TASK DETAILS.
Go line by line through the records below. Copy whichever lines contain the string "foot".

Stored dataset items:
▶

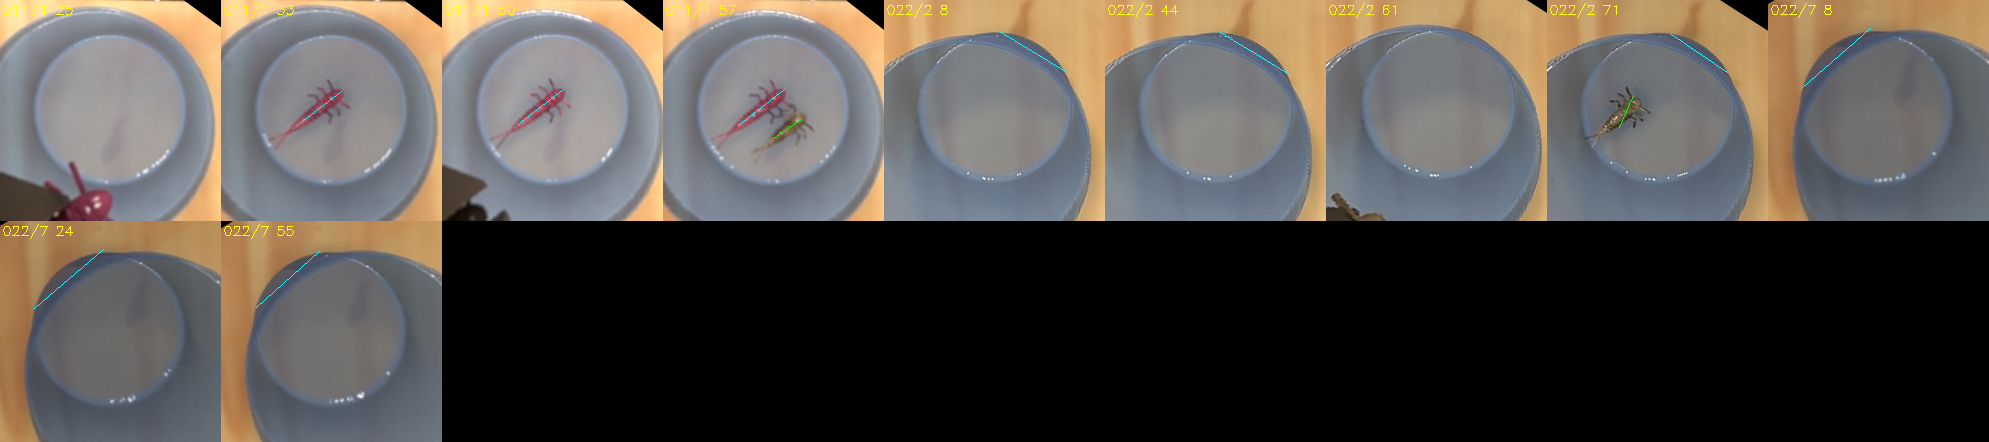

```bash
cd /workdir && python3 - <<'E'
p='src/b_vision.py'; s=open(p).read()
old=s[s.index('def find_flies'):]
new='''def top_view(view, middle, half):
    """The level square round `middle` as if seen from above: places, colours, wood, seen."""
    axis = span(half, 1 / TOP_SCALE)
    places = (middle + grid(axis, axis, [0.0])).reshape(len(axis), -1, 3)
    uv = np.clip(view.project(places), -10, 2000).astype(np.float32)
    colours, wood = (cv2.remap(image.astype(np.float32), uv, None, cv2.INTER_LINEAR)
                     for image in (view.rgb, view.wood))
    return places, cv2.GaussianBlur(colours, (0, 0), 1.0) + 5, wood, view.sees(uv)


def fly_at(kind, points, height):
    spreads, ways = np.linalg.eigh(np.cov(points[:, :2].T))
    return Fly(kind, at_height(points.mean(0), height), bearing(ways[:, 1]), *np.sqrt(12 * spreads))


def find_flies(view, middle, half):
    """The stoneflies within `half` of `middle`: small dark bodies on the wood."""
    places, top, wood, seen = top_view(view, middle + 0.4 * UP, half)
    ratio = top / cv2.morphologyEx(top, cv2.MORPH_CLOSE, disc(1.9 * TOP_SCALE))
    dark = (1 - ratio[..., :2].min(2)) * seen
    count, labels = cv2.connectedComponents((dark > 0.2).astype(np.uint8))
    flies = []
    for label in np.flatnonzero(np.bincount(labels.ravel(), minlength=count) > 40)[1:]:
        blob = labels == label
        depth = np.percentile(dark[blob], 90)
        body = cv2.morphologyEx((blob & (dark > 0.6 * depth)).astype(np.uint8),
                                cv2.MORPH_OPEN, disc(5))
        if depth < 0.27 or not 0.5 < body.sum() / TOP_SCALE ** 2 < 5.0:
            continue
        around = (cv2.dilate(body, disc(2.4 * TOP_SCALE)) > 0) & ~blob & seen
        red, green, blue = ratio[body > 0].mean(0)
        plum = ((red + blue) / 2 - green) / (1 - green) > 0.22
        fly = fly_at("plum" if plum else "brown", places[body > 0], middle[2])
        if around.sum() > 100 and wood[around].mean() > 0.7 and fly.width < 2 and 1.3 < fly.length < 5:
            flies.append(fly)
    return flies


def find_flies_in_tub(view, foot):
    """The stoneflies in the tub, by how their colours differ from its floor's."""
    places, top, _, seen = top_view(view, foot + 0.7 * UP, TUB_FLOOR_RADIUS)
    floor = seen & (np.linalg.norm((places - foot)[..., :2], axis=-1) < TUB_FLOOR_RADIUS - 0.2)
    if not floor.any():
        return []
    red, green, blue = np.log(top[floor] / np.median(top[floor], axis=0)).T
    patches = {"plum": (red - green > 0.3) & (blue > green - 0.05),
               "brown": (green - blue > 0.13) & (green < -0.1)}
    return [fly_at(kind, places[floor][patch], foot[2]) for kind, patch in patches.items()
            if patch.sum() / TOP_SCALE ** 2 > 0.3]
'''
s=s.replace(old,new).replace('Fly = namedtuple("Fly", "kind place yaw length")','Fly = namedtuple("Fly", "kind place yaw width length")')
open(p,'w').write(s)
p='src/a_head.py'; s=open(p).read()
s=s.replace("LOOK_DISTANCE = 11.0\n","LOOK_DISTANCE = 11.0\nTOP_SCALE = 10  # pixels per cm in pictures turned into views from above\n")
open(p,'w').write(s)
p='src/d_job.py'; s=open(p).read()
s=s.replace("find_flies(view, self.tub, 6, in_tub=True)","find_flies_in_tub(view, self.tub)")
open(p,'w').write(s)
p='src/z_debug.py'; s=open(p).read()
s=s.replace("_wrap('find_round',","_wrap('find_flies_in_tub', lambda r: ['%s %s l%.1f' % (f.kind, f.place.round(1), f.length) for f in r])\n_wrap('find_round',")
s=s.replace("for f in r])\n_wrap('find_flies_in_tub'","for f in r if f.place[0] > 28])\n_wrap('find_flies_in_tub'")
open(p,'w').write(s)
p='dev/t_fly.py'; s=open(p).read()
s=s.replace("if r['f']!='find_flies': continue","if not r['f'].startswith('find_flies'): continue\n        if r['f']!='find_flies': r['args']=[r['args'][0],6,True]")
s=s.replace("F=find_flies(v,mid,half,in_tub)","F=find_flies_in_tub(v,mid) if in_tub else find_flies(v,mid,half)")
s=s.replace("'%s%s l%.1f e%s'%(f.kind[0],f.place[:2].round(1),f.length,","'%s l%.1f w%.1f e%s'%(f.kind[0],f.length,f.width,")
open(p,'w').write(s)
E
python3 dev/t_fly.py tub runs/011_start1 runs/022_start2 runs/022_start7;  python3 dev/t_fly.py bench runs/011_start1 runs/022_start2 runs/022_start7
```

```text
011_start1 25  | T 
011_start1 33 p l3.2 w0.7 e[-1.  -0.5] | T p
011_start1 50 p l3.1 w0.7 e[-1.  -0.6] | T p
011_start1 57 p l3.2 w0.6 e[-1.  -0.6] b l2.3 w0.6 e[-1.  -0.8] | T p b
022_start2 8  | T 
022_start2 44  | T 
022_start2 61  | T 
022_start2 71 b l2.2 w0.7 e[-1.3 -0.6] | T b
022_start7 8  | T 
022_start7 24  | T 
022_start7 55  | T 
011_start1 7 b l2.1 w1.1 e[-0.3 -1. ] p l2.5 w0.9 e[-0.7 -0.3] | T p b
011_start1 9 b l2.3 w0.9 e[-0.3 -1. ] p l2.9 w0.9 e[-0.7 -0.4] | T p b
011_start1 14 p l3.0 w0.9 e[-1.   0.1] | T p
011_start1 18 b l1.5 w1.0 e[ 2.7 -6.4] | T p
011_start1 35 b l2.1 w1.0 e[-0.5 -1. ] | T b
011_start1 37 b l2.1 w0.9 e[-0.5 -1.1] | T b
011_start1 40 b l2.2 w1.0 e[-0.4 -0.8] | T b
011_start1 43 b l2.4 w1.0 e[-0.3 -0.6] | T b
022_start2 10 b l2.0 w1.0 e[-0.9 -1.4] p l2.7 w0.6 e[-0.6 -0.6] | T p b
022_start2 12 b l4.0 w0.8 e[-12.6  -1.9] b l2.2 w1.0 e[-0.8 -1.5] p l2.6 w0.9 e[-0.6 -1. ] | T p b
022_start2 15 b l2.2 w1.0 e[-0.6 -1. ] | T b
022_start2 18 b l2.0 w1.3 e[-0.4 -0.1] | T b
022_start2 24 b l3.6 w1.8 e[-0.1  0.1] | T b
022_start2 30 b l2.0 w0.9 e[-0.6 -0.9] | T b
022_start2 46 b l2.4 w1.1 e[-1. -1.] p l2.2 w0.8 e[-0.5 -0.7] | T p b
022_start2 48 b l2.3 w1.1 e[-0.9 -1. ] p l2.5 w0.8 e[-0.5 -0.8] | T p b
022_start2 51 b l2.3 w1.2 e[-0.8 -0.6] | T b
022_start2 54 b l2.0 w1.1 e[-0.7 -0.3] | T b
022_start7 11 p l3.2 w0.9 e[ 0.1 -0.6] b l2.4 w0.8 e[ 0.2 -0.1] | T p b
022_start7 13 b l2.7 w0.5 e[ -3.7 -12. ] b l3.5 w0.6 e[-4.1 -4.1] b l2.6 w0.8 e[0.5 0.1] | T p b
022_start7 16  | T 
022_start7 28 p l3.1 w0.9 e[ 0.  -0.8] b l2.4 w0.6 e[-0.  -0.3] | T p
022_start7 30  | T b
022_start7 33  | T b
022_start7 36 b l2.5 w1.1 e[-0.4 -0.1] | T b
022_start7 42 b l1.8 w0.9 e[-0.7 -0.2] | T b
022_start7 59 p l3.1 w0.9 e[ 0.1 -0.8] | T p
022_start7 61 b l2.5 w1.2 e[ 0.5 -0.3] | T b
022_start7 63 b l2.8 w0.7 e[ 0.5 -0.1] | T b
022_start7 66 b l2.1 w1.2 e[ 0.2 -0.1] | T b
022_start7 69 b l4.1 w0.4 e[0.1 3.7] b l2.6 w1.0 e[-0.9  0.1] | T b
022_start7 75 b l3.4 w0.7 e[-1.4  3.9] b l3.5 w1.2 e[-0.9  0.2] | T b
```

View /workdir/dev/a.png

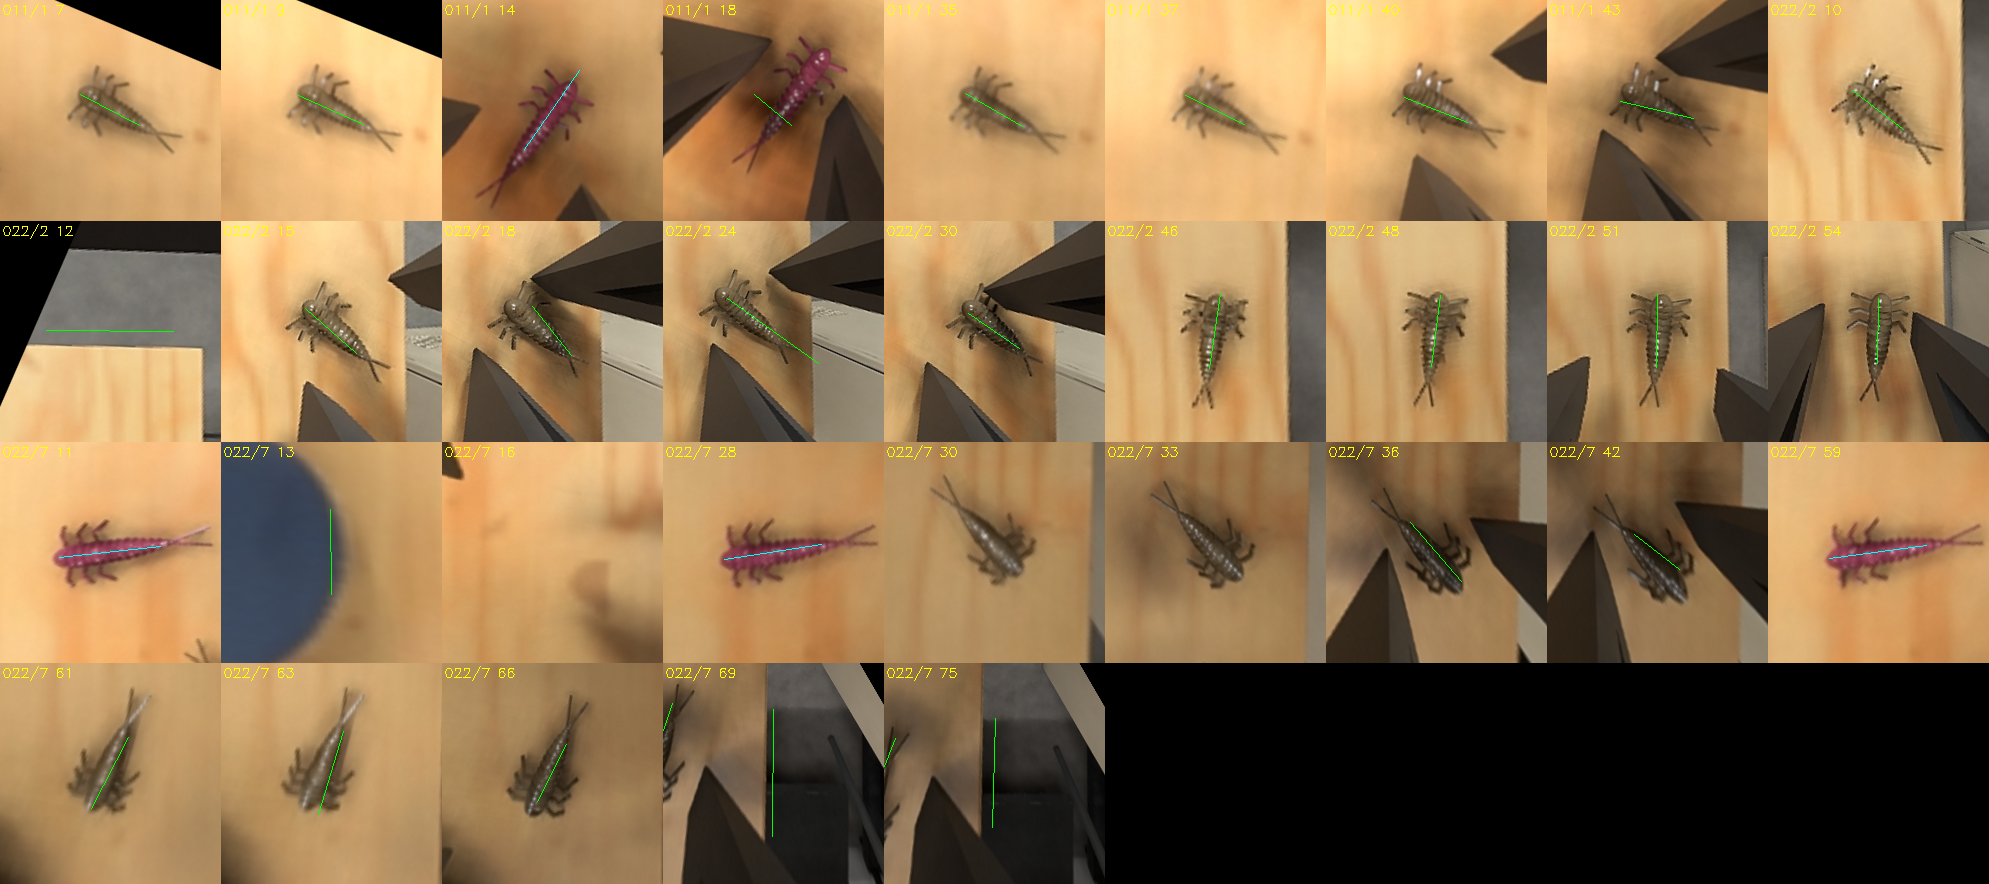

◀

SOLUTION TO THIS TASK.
def find_flies_in_tub(view, foot):
    places, top, _, seen = top_view(view, foot + 0.7 * UP, TUB_FLOOR_RADIUS)
    floor = seen & (np.linalg.norm((places - foot)[..., :2], axis=-1) < TUB_FLOOR_RADIUS - 0.2)
    return [fly_at(kind, places[floor][patch], foot[2]) for kind, patch in patches.items()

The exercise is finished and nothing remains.